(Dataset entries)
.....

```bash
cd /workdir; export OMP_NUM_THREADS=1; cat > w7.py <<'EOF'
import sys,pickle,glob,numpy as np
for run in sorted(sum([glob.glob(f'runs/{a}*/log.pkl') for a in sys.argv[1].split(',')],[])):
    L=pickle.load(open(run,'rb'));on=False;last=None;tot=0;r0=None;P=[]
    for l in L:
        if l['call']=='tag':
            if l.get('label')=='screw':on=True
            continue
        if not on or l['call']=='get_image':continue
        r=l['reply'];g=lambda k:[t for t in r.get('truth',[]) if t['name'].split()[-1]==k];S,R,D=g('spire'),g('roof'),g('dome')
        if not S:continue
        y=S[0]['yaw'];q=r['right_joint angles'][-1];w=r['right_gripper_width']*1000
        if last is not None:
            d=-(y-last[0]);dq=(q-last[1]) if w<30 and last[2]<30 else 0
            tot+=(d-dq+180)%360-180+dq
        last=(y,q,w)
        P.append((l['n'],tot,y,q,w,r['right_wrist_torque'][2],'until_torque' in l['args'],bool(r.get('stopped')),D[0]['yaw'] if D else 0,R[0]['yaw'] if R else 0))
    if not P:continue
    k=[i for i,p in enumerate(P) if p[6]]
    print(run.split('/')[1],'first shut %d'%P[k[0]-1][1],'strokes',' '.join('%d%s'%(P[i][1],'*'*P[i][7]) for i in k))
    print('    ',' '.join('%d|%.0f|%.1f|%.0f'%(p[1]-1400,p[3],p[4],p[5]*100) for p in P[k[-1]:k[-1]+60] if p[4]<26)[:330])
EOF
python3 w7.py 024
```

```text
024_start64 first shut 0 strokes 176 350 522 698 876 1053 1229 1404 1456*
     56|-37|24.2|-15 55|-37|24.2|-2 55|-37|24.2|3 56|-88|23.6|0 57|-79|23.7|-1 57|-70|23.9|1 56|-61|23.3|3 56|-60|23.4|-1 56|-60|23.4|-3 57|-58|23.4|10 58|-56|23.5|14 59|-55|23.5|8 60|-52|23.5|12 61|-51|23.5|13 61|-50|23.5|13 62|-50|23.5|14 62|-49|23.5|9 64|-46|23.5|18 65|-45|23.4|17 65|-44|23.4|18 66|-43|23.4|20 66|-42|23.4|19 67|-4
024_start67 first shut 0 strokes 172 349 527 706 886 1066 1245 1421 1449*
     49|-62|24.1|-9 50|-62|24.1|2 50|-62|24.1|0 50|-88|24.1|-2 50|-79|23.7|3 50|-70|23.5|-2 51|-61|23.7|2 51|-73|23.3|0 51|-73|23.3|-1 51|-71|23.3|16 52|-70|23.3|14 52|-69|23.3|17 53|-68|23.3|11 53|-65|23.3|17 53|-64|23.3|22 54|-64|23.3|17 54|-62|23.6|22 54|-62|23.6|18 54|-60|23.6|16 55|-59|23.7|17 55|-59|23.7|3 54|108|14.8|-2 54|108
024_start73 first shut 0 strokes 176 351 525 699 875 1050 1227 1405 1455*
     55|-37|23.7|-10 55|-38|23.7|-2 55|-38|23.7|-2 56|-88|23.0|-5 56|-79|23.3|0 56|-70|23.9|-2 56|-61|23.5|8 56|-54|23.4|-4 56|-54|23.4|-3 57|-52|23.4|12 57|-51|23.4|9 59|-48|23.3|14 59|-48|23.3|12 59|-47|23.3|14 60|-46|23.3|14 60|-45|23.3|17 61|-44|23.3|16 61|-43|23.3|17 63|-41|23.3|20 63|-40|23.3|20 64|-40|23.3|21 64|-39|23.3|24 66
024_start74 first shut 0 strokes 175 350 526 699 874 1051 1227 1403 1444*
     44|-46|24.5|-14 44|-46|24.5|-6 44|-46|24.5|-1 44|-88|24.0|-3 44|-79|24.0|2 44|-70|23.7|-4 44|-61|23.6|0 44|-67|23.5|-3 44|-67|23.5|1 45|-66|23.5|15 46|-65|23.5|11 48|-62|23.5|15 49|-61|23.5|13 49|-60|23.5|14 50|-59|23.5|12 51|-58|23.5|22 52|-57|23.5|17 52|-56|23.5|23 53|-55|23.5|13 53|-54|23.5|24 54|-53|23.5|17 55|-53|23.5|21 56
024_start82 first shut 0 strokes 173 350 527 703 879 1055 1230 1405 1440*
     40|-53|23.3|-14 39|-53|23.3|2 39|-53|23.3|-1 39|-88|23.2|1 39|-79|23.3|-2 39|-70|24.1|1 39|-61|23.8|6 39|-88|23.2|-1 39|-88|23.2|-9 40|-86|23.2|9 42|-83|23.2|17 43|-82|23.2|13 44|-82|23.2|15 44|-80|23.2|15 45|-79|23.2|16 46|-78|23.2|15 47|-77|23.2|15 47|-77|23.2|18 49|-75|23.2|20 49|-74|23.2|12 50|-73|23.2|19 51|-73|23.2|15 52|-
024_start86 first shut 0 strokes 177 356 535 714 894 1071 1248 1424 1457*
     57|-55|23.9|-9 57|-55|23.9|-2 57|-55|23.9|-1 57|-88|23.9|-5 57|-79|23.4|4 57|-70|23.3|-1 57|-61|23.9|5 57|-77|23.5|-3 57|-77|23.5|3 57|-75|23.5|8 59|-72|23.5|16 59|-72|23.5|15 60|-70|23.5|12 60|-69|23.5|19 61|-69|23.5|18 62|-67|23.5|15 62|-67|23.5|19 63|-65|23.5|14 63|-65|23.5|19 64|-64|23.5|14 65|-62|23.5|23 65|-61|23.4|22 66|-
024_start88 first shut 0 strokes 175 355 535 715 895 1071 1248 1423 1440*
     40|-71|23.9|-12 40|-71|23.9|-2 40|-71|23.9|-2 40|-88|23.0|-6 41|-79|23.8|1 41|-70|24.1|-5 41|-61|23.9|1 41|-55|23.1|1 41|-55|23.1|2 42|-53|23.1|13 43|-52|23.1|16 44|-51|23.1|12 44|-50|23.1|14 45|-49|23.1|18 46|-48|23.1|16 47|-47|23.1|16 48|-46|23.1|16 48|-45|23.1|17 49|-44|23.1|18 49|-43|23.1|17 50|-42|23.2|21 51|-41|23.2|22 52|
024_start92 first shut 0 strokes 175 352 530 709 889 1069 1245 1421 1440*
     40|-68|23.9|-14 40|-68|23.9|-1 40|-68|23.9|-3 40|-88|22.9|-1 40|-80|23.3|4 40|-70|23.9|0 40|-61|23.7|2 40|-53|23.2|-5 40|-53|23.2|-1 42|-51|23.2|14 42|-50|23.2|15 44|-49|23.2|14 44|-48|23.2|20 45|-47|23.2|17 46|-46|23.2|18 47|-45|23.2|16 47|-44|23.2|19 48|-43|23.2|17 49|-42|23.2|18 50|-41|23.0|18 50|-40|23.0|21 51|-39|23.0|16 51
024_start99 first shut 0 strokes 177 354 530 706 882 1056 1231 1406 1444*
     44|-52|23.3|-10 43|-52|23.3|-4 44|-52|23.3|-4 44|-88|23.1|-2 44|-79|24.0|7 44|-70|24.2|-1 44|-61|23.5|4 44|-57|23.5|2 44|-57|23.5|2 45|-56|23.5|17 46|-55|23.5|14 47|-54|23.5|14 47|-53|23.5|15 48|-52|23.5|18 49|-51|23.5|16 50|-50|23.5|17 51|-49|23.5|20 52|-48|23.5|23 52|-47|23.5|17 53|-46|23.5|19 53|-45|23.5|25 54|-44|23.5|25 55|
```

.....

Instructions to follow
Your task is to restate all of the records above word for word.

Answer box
```bash
cd /workdir; export OMP_NUM_THREADS=1; cat > w7.py <<'EOF'
import sys,pickle,glob,numpy as np
for run in sorted(sum([glob.glob(f'runs/{a}*/log.pkl') for a in sys.argv[1].split(',')],[])):
    L=pickle.load(open(run,'rb'));on=False;last=None;tot=0;r0=None;P=[]
    for l in L:
        if l['call']=='tag':
            if l.get('label')=='screw':on=True
            continue
        if not on or l['call']=='get_image':continue
        r=l['reply'];g=lambda k:[t for t in r.get('truth',[]) if t['name'].split()[-1]==k];S,R,D=g('spire'),g('roof'),g('dome')
        if not S:continue
        y=S[0]['yaw'];q=r['right_joint angles'][-1];w=r['right_gripper_width']*1000
        if last is not None:
            d=-(y-last[0]);dq=(q-last[1]) if w<30 and last[2]<30 else 0
            tot+=(d-dq+180)%360-180+dq
        last=(y,q,w)
        P.append((l['n'],tot,y,q,w,r['right_wrist_torque'][2],'until_torque' in l['args'],bool(r.get('stopped')),D[0]['yaw'] if D else 0,R[0]['yaw'] if R else 0))
    if not P:continue
    k=[i for i,p in enumerate(P) if p[6]]
    print(run.split('/')[1],'first shut %d'%P[k[0]-1][1],'strokes',' '.join('%d%s'%(P[i][1],'*'*P[i][7]) for i in k))
    print('    ',' '.join('%d|%.0f|%.1f|%.0f'%(p[1]-1400,p[3],p[4],p[5]*100) for p in P[k[-1]:k[-1]+60] if p[4]<26)[:330])
EOF
python3 w7.py 024
```

```text
024_start64 first shut 0 strokes 176 350 522 698 876 1053 1229 1404 1456*
     56|-37|24.2|-15 55|-37|24.2|-2 55|-37|24.2|3 56|-88|23.6|0 57|-79|23.7|-1 57|-70|23.9|1 56|-61|23.3|3 56|-60|23.4|-1 56|-60|23.4|-3 57|-58|23.4|10 58|-56|23.5|14 59|-55|23.5|8 60|-52|23.5|12 61|-51|23.5|13 61|-50|23.5|13 62|-50|23.5|14 62|-49|23.5|9 64|-46|23.5|18 65|-45|23.4|17 65|-44|23.4|18 66|-43|23.4|20 66|-42|23.4|19 67|-4
024_start67 first shut 0 strokes 172 349 527 706 886 1066 1245 1421 1449*
     49|-62|24.1|-9 50|-62|24.1|2 50|-62|24.1|0 50|-88|24.1|-2 50|-79|23.7|3 50|-70|23.5|-2 51|-61|23.7|2 51|-73|23.3|0 51|-73|23.3|-1 51|-71|23.3|16 52|-70|23.3|14 52|-69|23.3|17 53|-68|23.3|11 53|-65|23.3|17 53|-64|23.3|22 54|-64|23.3|17 54|-62|23.6|22 54|-62|23.6|18 54|-60|23.6|16 55|-59|23.7|17 55|-59|23.7|3 54|108|14.8|-2 54|108
024_start73 first shut 0 strokes 176 351 525 699 875 1050 1227 1405 1455*
     55|-37|23.7|-10 55|-38|23.7|-2 55|-38|23.7|-2 56|-88|23.0|-5 56|-79|23.3|0 56|-70|23.9|-2 56|-61|23.5|8 56|-54|23.4|-4 56|-54|23.4|-3 57|-52|23.4|12 57|-51|23.4|9 59|-48|23.3|14 59|-48|23.3|12 59|-47|23.3|14 60|-46|23.3|14 60|-45|23.3|17 61|-44|23.3|16 61|-43|23.3|17 63|-41|23.3|20 63|-40|23.3|20 64|-40|23.3|21 64|-39|23.3|24 66
024_start74 first shut 0 strokes 175 350 526 699 874 1051 1227 1403 1444*
     44|-46|24.5|-14 44|-46|24.5|-6 44|-46|24.5|-1 44|-88|24.0|-3 44|-79|24.0|2 44|-70|23.7|-4 44|-61|23.6|0 44|-67|23.5|-3 44|-67|23.5|1 45|-66|23.5|15 46|-65|23.5|11 48|-62|23.5|15 49|-61|23.5|13 49|-60|23.5|14 50|-59|23.5|12 51|-58|23.5|22 52|-57|23.5|17 52|-56|23.5|23 53|-55|23.5|13 53|-54|23.5|24 54|-53|23.5|17 55|-53|23.5|21 56
024_start82 first shut 0 strokes 173 350 527 703 879 1055 1230 1405 1440*
     40|-53|23.3|-14 39|-53|23.3|2 39|-53|23.3|-1 39|-88|23.2|1 39|-79|23.3|-2 39|-70|24.1|1 39|-61|23.8|6 39|-88|23.2|-1 39|-88|23.2|-9 40|-86|23.2|9 42|-83|23.2|17 43|-82|23.2|13 44|-82|23.2|15 44|-80|23.2|15 45|-79|23.2|16 46|-78|23.2|15 47|-77|23.2|15 47|-77|23.2|18 49|-75|23.2|20 49|-74|23.2|12 50|-73|23.2|19 51|-73|23.2|15 52|-
024_start86 first shut 0 strokes 177 356 535 714 894 1071 1248 1424 1457*
     57|-55|23.9|-9 57|-55|23.9|-2 57|-55|23.9|-1 57|-88|23.9|-5 57|-79|23.4|4 57|-70|23.3|-1 57|-61|23.9|5 57|-77|23.5|-3 57|-77|23.5|3 57|-75|23.5|8 59|-72|23.5|16 59|-72|23.5|15 60|-70|23.5|12 60|-69|23.5|19 61|-69|23.5|18 62|-67|23.5|15 62|-67|23.5|19 63|-65|23.5|14 63|-65|23.5|19 64|-64|23.5|14 65|-62|23.5|23 65|-61|23.4|22 66|-
024_start88 first shut 0 strokes 175 355 535 715 895 1071 1248 1423 1440*
     40|-71|23.9|-12 40|-71|23.9|-2 40|-71|23.9|-2 40|-88|23.0|-6 41|-79|23.8|1 41|-70|24.1|-5 41|-61|23.9|1 41|-55|23.1|1 41|-55|23.1|2 42|-53|23.1|13 43|-52|23.1|16 44|-51|23.1|12 44|-50|23.1|14 45|-49|23.1|18 46|-48|23.1|16 47|-47|23.1|16 48|-46|23.1|16 48|-45|23.1|17 49|-44|23.1|18 49|-43|23.1|17 50|-42|23.2|21 51|-41|23.2|22 52|
024_start92 first shut 0 strokes 175 352 530 709 889 1069 1245 1421 1440*
     40|-68|23.9|-14 40|-68|23.9|-1 40|-68|23.9|-3 40|-88|22.9|-1 40|-80|23.3|4 40|-70|23.9|0 40|-61|23.7|2 40|-53|23.2|-5 40|-53|23.2|-1 42|-51|23.2|14 42|-50|23.2|15 44|-49|23.2|14 44|-48|23.2|20 45|-47|23.2|17 46|-46|23.2|18 47|-45|23.2|16 47|-44|23.2|19 48|-43|23.2|17 49|-42|23.2|18 50|-41|23.0|18 50|-40|23.0|21 51|-39|23.0|16 51
024_start99 first shut 0 strokes 177 354 530 706 882 1056 1231 1406 1444*
     44|-52|23.3|-10 43|-52|23.3|-4 44|-52|23.3|-4 44|-88|23.1|-2 44|-79|24.0|7 44|-70|24.2|-1 44|-61|23.5|4 44|-57|23.5|2 44|-57|23.5|2 45|-56|23.5|17 46|-55|23.5|14 47|-54|23.5|14 47|-53|23.5|15 48|-52|23.5|18 49|-51|23.5|16 50|-50|23.5|17 51|-49|23.5|20 52|-48|23.5|23 52|-47|23.5|17 53|-46|23.5|19 53|-45|23.5|25 54|-44|23.5|25 55|
```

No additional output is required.